Apesar de se muito se dirigir à imagem de Dr. King para se falar de direitos civis e luta por justiça social nos EUA, essa luta foi e é coletiva. Dorothy Cotton, confidente do Rev. Dr. Martin Luther King Jr. e a única mulher em seu círculo íntimo de assessores, Ella Baker, ativista contra o encarceramento em massa; e Jo Ann Robinson, ativista e crítica do tratamento dado aos afro-estadunidenses no transporte público, foram algumas das muitas mulheres e líderes negras dos direitos civis que lutaram por uma mudança sistêmica. Coretta Scott King, esposa de Dr. Martin Luther King Jr foi uma das grandes influências de seu trabalho, e é uma importante ativista líder de diferentes movimentos e protestos na luta por justiça econômica e social.

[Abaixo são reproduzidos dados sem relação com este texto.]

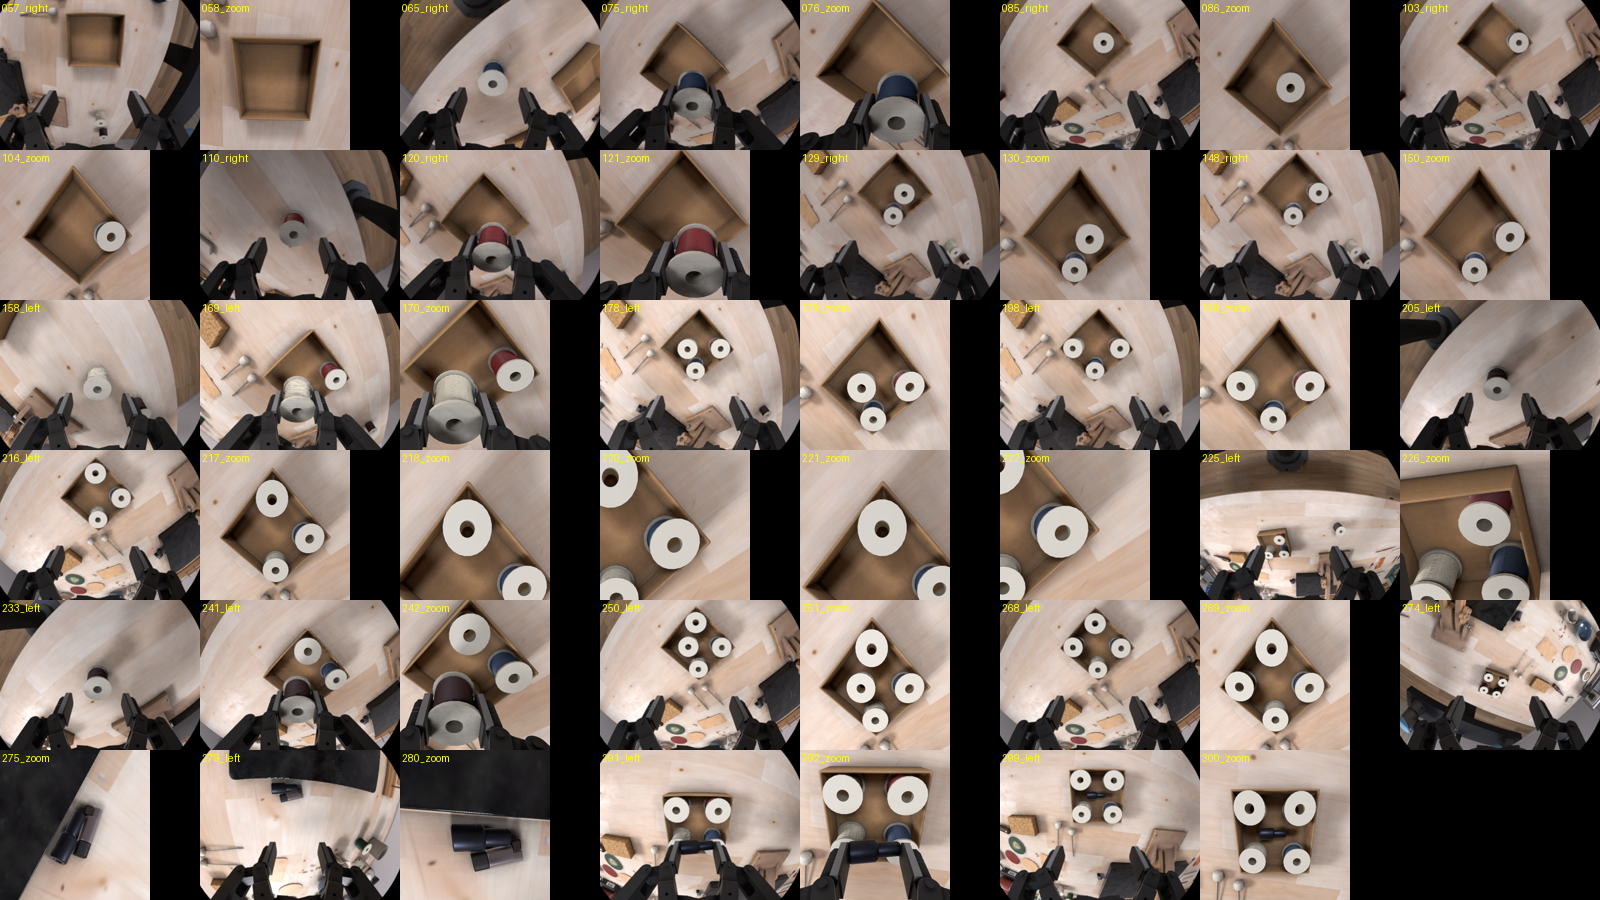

Dorothy Cotton – Arquivo fotográfico de Bob Fitch, © Bibliotecas da Universidade de Stanford

No ano em que foi assassinado, em 1968, Dr. Rev. King fez diversos pronunciamentos sobre o direito dos trabalhadores, supremacia branca, a Guerra do Vietnã e o imperialismo dos EUA. Em seus últimos dias, ele e outros líderes dos direitos civis embarcaram na Campanha dos Pobres, em Memphis, Tennessee, em uma coalizão para exigir financiamento federal para pleno emprego, uma renda anual garantida, diminuição da pobreza e garantia de habitação para os pobres. Para Dr. King, aquela era “a oportunidade da América para ajudar a preencher o abismo entre os que têm e os que não têm. A questão é se a América o fará. Não há nada de novo sobre a pobreza. A novidade é que agora temos as técnicas e os recursos para erradicar a pobreza. A verdadeira questão é se temos vontade”.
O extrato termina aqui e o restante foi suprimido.